11.2.2019
FR
Journal officiel de l'Union européenne
C 54/21
Recours introduit le 27 novembre 2018 — Pologne / Commission
(Affaire T-703/18)
(2019/C 54/36)
Langue de procédure: le polonais
Parties
Partie requérante: République de Pologne (représentant: B. Majczyna, agent)
Partie défenderesse: Commission européenne
Conclusions
La partie requérante conclut à ce qu’il plaise au Tribunal:
—
annuler la décision de la Commission européenne du 17 septembre 2018 imposant la mise en œuvre des actions et recommandations indiquées dans le rapport d’audit final, dans la partie relative à la recommandation 04.01, point g), portant sur l’application de corrections financières aux dépenses relatives à la TVA concernant les cas dans lesquels les participants bénéficiant de l’aide étaient redevables de la TVA, et pouvaient par conséquent récupérer la TVA, mais ne l’ont pas fait, dans les projets mis en œuvre dans le cadre de tous les programmes opérationnels cofinancés par le Fonds social européen, pour lesquels les dépenses ont été déclarées aux fins de leur remboursement par la Commission européenne,
—
condamner la Commission européenne aux dépens.
Moyens et principaux arguments
À l’appui du recours, la partie requérante invoque un moyen unique, tiré de la violation des articles 65, paragraphe 2 et 69, paragraphe 3, sous c), du règlement no 1303/2013 (1) en liaison avec l’article 2, point 10, de ce règlement, en ce que la Commission les a interprétés de manière incorrecte et a considéré à tort que l’article 69, paragraphe 3, sous c), du règlement no 1303/2013 est applicable aux destinataires finaux d’une aide du Fonds social européen, alors qu’ils ne sont pas des bénéficiaires au sens de l’article 2, point 10, de ce règlement.
Dans le cadre de ce moyen, la République de Pologne indique que, conformément au principe général de l’éligibilité des dépenses dans les projets du Fonds social européen défini à l’article 65, paragraphe 2, du règlement no 1303/2013, les conditions d’éligibilité des dépenses résultant de l’article 69 de ce règlement relèvent du domaine des obligations du bénéficiaire qui réalise le projet.

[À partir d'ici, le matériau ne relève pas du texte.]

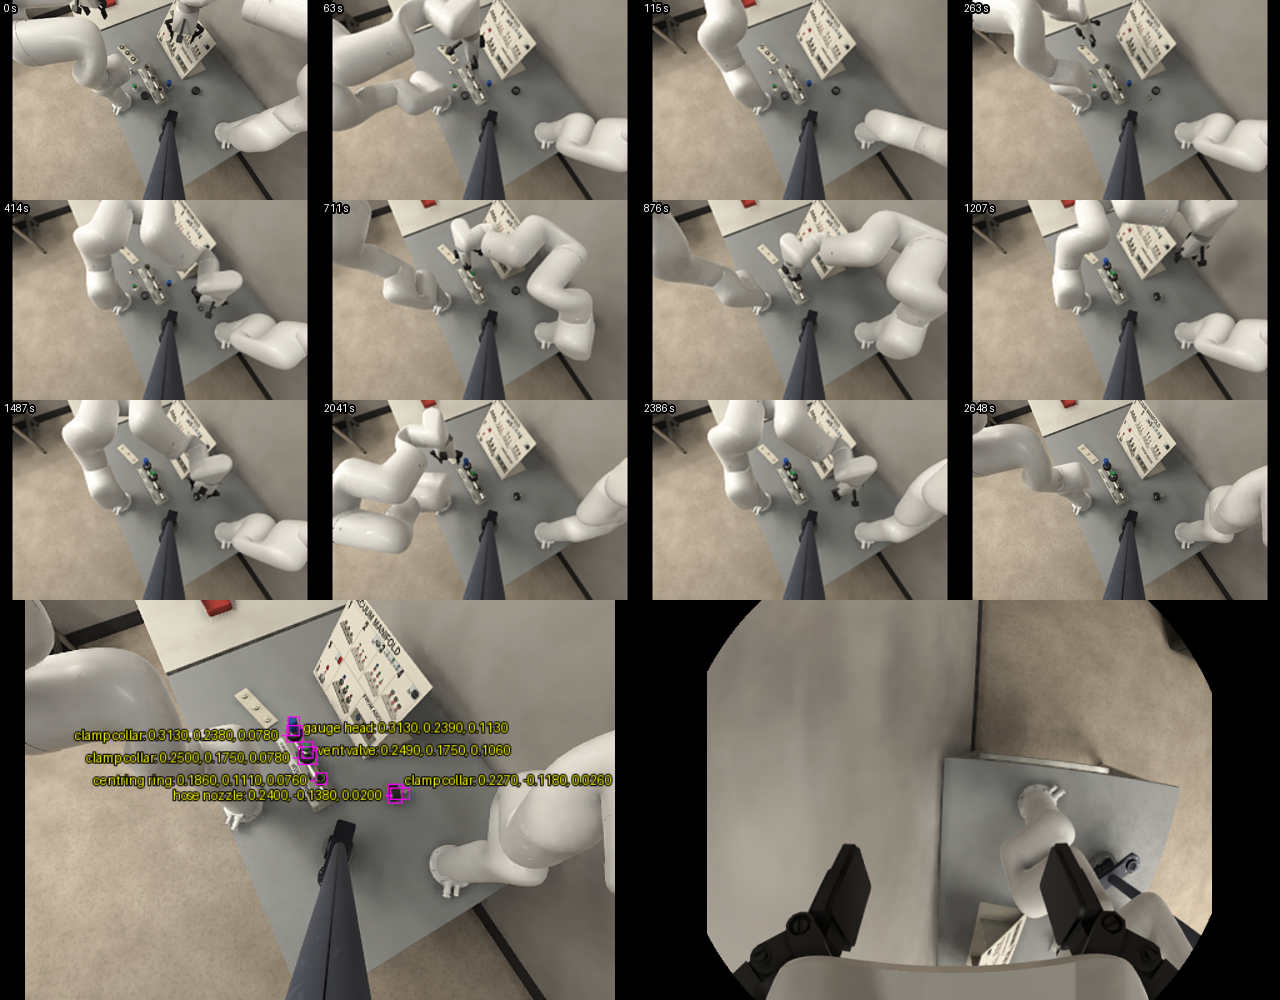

Selon la partie requérante, dans le cas d’une aide d’une valeur inférieure à 200 000 euros, l’article 2, point 10, du règlement no 1303/2013 laisse clairement aux États membres le choix de considérer comme bénéficiaire l’entité qui reçoit l’aide ou bien celle qui l’octroie.
Dans la présente affaire, conformément au choix des autorités polonaises, l’entité qui octroie l’aide est considérée comme bénéficiaire et non pas celle qui la reçoit. Les destinataires finaux ne sont pas des bénéficiaires, et par conséquent, selon la partie requérante, l’article 69, paragraphe 3, sous c), du règlement no 1303/2013 ne leur est pas applicable.
En outre, la République de Pologne fait valoir que, dans la présente affaire, la reconnaissance du statut de bénéficiaire aux entités qui reçoivent l’aide — qui sont des personnes sans emploi — leur imposerait de nombreuses obligations liées à la comptabilité du financement obtenu, à l’établissement de rapports sur l’avancement du projet, au contrôle du projet et à la nécessité d’ajouter des données dans les systèmes informatisés dédiés à la mise en œuvre des programmes opérationnels. Une telle solution rendrait impossible la réalisation des objectifs du règlement no 1303/2013.
(1) Règlement (UE) no 1303/2013 du Parlement européen et du Conseil, du 17 décembre 2013, portant dispositions communes relatives au Fonds européen de développement régional, au Fonds social européen, au Fonds de cohésion, au Fonds européen agricole pour le développement rural et au Fonds européen pour les affaires maritimes et la pêche, portant dispositions générales applicables au Fonds européen de développement régional, au Fonds social européen, au Fonds de cohésion et au Fonds européen pour les affaires maritimes et la pêche, et abrogeant le règlement (CE) no 1083/2006 du Conseil (JO 2013, L 347, p. 320).